Kerli – Sangeswunder aus Estland

Das Cover ziert eine Zeichnung der hübschen Sängerin, in einem Stil gehalten, der sofort Mangas und die Puppen aus dem Tim Burton Film „Corpse Bride“ in Erinnerung ruft. Kein Wunder, dass eine ebensolche Puppe dann auch im düster-romantischen Video zu Kerlis erster Single-Auskopplung „Walking on Air“ erscheint.

Früh schon zog es Kerli Kõiv aus ihrer Heimat in Elva, Estland, um vor allem in Amerika ihr Glück zu finden. Nach ihrem Sieg beim Wettbewerb „Fizz“ und ihrer Beteiligung beim Eurovision-Song-Contest-Vorentscheid, wurde sie dann auch durch L.A. Reid vom Fleck weg für sein Label „Island Def Jam“ engagiert. Ihre anschließende Rückkehr in heimische Gefilde war ein voller Erfolg: Ihr Album bekam Platin-Status und weltweit wurden bisher etwa 35.000 Scheiben verkauft.

Kerlis Mühe und ihr Durchhaltevermögen haben sich bezahlt gemacht. Ihr Debut-Album strotzt vor eingehenden Melodien, verbunden mit intensiven Texten. Jedoch ist es ihre kraftvolle und doch eigensinnige Stimme, die ihren Songs die nötige Authenzität verleiht. „Love is Dead“ ist eine beeindruckende Mischung aus Alternative Rock und Elektropop und somit auf der Höhe der Zeit und ihr doch meilenweit voraus.

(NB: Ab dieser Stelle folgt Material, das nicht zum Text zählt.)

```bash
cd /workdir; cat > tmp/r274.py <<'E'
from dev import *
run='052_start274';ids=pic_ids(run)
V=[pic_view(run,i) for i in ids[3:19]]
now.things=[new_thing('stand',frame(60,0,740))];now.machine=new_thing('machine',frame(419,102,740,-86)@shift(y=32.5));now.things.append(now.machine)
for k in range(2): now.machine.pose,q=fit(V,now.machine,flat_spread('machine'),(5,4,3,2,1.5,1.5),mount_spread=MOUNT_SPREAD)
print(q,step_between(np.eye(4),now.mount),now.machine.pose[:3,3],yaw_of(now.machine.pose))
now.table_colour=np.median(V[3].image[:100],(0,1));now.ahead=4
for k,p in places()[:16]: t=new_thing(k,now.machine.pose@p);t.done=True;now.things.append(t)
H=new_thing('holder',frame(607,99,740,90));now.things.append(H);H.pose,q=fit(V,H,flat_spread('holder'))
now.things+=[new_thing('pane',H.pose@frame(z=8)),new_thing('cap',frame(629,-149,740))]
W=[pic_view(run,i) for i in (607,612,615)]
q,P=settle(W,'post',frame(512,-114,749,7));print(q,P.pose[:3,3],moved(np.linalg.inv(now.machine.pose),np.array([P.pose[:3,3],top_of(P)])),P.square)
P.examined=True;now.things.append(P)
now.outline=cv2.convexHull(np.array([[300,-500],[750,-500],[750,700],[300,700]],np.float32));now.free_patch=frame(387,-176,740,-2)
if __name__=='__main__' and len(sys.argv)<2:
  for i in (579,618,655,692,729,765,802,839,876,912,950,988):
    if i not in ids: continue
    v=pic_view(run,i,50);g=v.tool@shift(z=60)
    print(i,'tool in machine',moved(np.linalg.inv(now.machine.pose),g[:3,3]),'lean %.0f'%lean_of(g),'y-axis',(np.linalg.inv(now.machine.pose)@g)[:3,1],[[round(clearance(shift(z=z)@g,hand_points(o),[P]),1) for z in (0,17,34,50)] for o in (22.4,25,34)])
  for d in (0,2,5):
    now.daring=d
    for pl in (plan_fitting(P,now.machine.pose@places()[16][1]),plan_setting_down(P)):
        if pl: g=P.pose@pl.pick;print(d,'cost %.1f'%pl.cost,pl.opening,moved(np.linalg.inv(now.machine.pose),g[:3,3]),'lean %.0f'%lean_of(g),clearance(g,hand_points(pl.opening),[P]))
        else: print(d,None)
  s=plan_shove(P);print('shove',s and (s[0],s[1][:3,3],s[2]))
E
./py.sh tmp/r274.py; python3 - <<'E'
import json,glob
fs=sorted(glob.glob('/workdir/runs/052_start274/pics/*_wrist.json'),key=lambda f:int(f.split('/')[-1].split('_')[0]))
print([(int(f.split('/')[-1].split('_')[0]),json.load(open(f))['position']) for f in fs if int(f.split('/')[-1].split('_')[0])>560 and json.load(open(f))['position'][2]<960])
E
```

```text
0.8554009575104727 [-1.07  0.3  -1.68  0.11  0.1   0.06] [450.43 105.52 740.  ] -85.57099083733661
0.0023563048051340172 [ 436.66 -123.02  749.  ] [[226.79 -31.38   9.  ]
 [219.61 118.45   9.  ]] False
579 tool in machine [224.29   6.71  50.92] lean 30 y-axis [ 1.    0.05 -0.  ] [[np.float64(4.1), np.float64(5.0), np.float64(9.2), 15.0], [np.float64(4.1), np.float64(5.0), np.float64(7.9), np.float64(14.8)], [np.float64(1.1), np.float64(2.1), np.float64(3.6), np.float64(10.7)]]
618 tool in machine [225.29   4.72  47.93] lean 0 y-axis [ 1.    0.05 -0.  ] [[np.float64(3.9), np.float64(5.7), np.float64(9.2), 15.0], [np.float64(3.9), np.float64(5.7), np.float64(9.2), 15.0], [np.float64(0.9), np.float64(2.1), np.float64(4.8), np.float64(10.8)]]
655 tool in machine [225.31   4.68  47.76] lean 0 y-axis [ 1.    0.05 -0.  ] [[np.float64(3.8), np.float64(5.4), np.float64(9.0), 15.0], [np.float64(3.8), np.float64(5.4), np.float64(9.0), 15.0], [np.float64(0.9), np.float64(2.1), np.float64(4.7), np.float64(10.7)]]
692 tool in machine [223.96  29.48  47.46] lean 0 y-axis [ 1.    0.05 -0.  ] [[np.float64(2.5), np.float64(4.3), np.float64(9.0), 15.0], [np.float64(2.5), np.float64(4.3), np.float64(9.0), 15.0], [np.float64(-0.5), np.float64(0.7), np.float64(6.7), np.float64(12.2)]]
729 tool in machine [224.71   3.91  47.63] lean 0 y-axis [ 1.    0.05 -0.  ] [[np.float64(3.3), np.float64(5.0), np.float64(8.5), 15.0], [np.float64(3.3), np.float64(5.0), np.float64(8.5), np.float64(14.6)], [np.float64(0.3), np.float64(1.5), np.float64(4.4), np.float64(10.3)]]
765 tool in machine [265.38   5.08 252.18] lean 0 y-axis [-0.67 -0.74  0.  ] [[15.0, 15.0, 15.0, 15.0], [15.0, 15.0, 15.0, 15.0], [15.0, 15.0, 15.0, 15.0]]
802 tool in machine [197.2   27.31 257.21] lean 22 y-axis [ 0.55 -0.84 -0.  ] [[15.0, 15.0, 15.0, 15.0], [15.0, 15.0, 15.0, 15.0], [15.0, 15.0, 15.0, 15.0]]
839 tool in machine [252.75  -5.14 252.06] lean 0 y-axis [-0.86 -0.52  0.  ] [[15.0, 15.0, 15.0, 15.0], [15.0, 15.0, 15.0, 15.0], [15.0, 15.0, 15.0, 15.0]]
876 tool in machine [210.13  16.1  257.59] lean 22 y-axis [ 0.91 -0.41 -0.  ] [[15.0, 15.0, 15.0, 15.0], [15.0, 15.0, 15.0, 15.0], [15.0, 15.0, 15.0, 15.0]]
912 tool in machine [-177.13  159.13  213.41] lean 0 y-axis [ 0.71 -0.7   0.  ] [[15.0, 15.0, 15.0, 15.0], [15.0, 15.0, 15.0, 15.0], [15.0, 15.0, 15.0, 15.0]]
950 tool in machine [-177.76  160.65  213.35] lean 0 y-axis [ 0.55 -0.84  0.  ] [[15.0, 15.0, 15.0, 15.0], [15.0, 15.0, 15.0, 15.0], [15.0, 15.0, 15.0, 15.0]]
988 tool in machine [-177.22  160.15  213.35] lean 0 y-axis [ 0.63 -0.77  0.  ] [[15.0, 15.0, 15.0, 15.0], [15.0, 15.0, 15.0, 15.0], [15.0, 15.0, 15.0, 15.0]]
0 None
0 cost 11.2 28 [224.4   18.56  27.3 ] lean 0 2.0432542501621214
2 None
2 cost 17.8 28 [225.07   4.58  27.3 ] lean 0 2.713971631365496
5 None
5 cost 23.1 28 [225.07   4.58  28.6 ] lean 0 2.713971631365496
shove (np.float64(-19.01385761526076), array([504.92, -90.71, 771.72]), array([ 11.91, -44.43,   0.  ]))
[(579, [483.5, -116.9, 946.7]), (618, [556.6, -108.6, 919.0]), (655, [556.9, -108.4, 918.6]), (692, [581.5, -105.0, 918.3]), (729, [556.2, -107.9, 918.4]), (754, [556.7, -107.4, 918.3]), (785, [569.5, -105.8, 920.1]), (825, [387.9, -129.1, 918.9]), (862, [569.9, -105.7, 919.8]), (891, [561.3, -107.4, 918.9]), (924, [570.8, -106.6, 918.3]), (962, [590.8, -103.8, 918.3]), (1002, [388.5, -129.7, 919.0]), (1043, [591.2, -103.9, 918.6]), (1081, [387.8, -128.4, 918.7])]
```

Da verwundert es nicht zu hören, dass sie zu ihren Einflüssen auch die isländische Sängerin Björk zählt: Gerade bei dem Titeltrack „Love is Dead“ ist es deutlich zu spüren, was aber weder der Originalität noch der Qualität einen Abbruch macht.

Kerli transportiert mit ihrer Musik ihren Wunsch nach beinahe schon dramatischen Gefühlen, die sie nach eigener Aussage früher nicht hat ausdrücken können. Träume und Gefühle bedeuten für sie eine Freiheit, die auf ihrem am 25. Februar in Deutschland erschienenen Album „Love is Dead“ eindringlich zur Geltung kommt.